Why class exercises can feel easier
Class exercises usually sit close to the topic being taught. A worksheet on quadratic graphs, for example, may use the same method again and again. Students can follow the pattern and feel confident.
IGCSE questions are less predictable. They often ask students to decide which method is useful before any calculation begins.
How IGCSE questions combine topics
An IGCSE Math question may combine algebra, graph reading, geometry, units, and written reasoning in one task. A student who understands each topic separately may still struggle when the exam blends them together.
This is why IGCSE Math tutor support should not only repeat chapters. It should help students connect topics and explain their working clearly.
Hidden gaps in algebra, graphs and reasoning
The most common hidden gaps are not dramatic. They are small habits: weak rearranging, unclear graph interpretation, skipping steps, or choosing a formula without checking what the question is asking.

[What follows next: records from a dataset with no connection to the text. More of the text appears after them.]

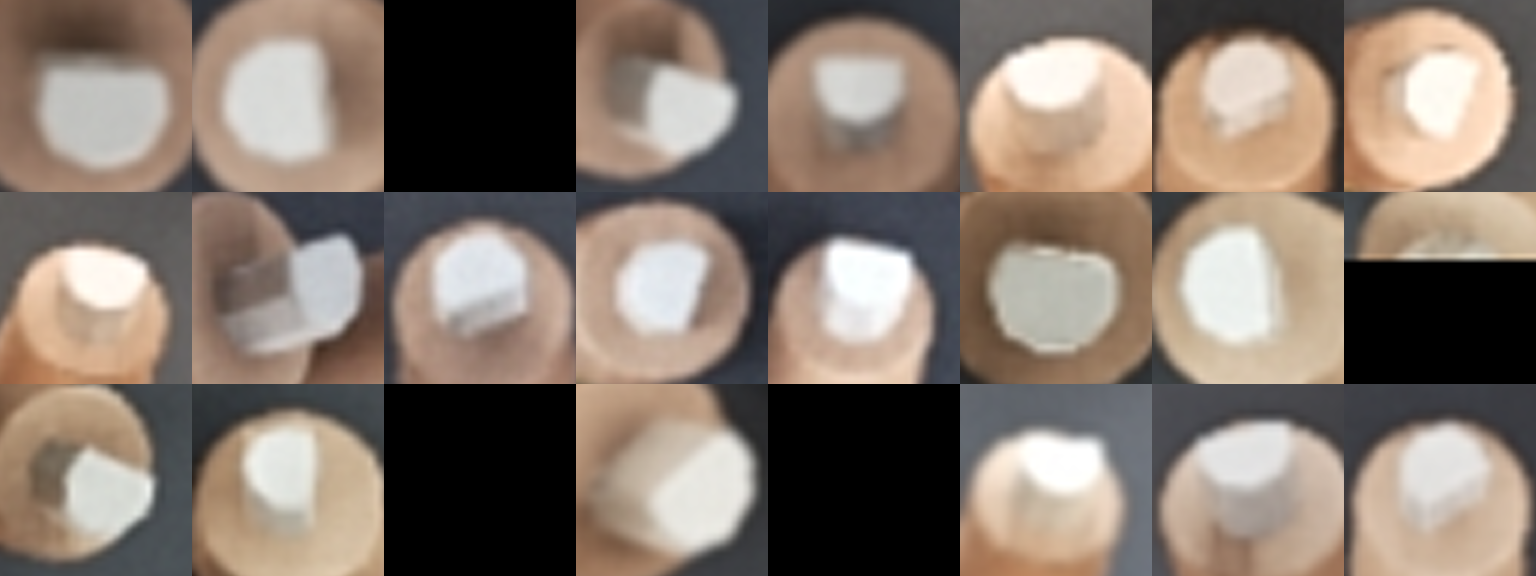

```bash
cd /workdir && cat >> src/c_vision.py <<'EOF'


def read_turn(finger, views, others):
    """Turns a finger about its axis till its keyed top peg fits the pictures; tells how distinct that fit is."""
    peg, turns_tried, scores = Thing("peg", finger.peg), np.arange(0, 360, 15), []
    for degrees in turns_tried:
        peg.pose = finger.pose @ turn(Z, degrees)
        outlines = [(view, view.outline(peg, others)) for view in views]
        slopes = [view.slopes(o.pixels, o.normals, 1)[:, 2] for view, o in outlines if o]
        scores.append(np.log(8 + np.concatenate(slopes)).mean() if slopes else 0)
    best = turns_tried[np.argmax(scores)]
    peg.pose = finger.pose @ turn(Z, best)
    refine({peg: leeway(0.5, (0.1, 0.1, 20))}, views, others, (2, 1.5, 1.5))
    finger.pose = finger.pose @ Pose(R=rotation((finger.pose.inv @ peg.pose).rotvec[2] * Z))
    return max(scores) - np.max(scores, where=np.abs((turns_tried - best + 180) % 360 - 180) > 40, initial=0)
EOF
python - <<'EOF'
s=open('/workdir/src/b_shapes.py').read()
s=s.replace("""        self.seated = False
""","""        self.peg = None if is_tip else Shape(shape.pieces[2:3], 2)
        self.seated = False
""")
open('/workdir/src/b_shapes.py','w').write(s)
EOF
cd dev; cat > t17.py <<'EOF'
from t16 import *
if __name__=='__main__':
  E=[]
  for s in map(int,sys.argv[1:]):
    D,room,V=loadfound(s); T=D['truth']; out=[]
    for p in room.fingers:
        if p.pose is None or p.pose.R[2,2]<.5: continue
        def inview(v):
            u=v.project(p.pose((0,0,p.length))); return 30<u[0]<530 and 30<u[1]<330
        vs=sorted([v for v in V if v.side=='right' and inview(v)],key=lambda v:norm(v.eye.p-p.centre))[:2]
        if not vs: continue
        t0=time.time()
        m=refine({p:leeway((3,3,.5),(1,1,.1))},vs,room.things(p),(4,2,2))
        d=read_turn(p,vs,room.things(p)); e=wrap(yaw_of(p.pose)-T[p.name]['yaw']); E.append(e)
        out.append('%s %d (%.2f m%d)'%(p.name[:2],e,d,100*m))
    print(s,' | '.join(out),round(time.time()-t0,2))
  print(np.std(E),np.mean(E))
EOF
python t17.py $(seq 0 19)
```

These gaps usually appear under pressure, especially in multi-step questions and past-paper practice.
Why more practice is not always enough
Practice helps when the student knows what to fix. But if a student keeps doing papers without reviewing the underlying gap, the same mistake can repeat for weeks.
A short diagnostic session can separate careless errors from concept gaps, algebra gaps, and exam-technique issues.
When to book an IGCSE Math diagnostic test
Consider a diagnostic test if your child does well in class but loses marks on unfamiliar past-paper questions, avoids multi-step questions, or cannot explain why an answer is wrong.
The goal is not to label the student. The goal is to map the weak points and choose the next study priority calmly.